Morton Gould fared best when concise. Symphonically he was somewhat unconvincing but when dealing with taut structures he was capable of considerable refinement and tangible nuance.

The Jekyll and Hyde Variations were premiered by Mitropoulos, who’d commissioned them, in 1957. If they show a deferment to the Schoenbergian model then one can also note that Gould was never able entirely to suppress his gift and such moments of beauty as there are in the score owe everything to his inherent broadmindedness. There is a theme and thirteen variations, lasting a good twenty-one minutes in this performance under the late Kenneth Schermerhorn, one of whose last recordings this must have been. Timbrally Gould is alert to texture and refinement, to colouristic opportunities. So the clarinet dominates the second variation and the third is generously lyric. String vigour is answered by communal chatter in the fourth and the expressionist moments of the fifth clarify into more overt impressionist lyricism. So it goes, with darker models and lighter ones coalescing throughout. Those darker moments are exemplified by the grotesque dance of the eighth, the snarling brass of the twelfth, the fractious brass and percussion outbursts of the seventh. Equally there is the quiescent, unresolved unease of the last and the genuinely compact but attractive colours Gould evokes throughout.

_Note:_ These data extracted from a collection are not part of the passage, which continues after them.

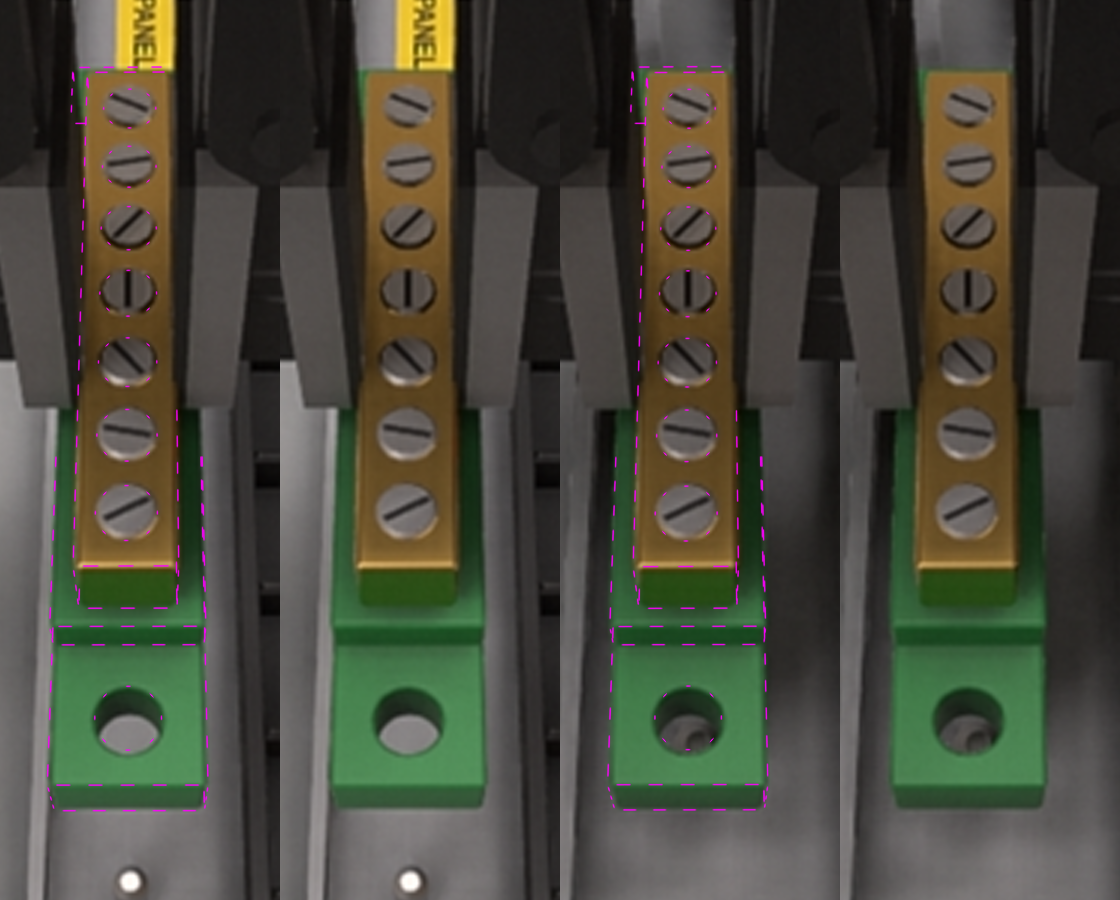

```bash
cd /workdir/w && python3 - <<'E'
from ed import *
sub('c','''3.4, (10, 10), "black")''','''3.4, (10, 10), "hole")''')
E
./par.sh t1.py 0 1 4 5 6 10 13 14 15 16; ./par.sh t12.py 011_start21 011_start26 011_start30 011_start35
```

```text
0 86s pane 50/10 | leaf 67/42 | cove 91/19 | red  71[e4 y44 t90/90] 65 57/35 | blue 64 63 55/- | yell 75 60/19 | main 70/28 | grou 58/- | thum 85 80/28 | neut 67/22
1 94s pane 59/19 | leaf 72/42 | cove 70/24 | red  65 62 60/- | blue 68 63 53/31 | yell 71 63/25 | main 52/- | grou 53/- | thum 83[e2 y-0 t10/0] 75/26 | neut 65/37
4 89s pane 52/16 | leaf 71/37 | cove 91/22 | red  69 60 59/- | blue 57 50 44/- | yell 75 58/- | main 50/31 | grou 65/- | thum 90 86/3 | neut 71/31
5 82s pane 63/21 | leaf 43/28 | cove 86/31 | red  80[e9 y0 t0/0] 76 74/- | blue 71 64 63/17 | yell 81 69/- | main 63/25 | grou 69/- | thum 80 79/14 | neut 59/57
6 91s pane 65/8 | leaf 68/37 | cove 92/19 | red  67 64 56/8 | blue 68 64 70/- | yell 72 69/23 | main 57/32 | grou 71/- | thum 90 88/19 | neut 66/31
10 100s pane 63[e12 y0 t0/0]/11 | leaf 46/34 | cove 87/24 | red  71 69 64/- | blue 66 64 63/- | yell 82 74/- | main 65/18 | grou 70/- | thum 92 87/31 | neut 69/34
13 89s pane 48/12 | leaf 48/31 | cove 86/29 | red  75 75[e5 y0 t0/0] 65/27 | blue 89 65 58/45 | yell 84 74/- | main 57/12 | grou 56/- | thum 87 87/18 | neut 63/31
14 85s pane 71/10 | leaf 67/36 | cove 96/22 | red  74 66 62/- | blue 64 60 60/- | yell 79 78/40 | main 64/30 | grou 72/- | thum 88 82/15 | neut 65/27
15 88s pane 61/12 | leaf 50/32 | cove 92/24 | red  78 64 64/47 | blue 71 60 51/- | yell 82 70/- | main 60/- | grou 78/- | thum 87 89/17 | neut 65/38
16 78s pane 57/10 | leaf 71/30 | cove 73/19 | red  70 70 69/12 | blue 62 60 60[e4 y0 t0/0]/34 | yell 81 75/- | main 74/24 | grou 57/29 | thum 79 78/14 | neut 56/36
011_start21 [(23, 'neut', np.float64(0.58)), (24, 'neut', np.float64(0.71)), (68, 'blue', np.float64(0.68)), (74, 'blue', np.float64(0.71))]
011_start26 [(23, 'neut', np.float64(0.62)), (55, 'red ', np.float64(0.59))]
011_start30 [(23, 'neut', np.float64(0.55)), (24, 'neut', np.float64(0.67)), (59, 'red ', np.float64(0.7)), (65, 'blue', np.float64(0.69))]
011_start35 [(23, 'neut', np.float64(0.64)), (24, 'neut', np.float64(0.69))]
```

The companion work Fall River Legend is much better known, albeit usually in the shape of the concert suite (such as in Howard Hanson’s wonderful old recording). Here the Lizzie Borden-based scenario is enacted in full ballet guise. It’s a much more amenable score stylistically than its disc companion. It includes the narration in the Prologue (James F Neal) and covers a great deal of timbral and colouristic ground, from the piano-laced aesthetics of the Waltzes, the warm coursing trumpet of the Elegy and plenty of tense music depicting the psycho-drama enacted in the story-line. There’s a sinister little lullaby for instance to go alongside the diaphanous, refined scoring of the Serenade and mounting string tension with the religiose and hymnal buffeted by a swirling string melos. The influence of Copland is apparent (I sense it most overtly in the brassy Church Social) but also some impressionist fingerprints that so atmospherically point the spectral delicacy of the flute – so powerful and compact – in the Cotillion Coda. The tolling bells and drum roll at the end may be an alternative historical construct - Borden famously escaped the gallows - but the internal logic of the ballet has its own perfect symmetry. It’s a splendid score and how pleasurable to hear it in full, not least under the sympathetic direction of Schermerhorn and his Nashville forces.

The contrast between the two scores adds its own dimension and allows us to see Gould in greater perspective than he is generally allowed. With good notes and a gimmick-free recording this is a more than handy addition to the catalogue.